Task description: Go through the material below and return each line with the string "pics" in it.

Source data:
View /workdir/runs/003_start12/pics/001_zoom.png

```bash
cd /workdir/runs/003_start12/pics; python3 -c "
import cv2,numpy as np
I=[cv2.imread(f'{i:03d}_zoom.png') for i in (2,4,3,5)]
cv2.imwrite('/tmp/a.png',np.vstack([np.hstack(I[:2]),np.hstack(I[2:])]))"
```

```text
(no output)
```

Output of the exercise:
View /workdir/runs/003_start12/pics/001_zoom.png
cd /workdir/runs/003_start12/pics; python3 -c "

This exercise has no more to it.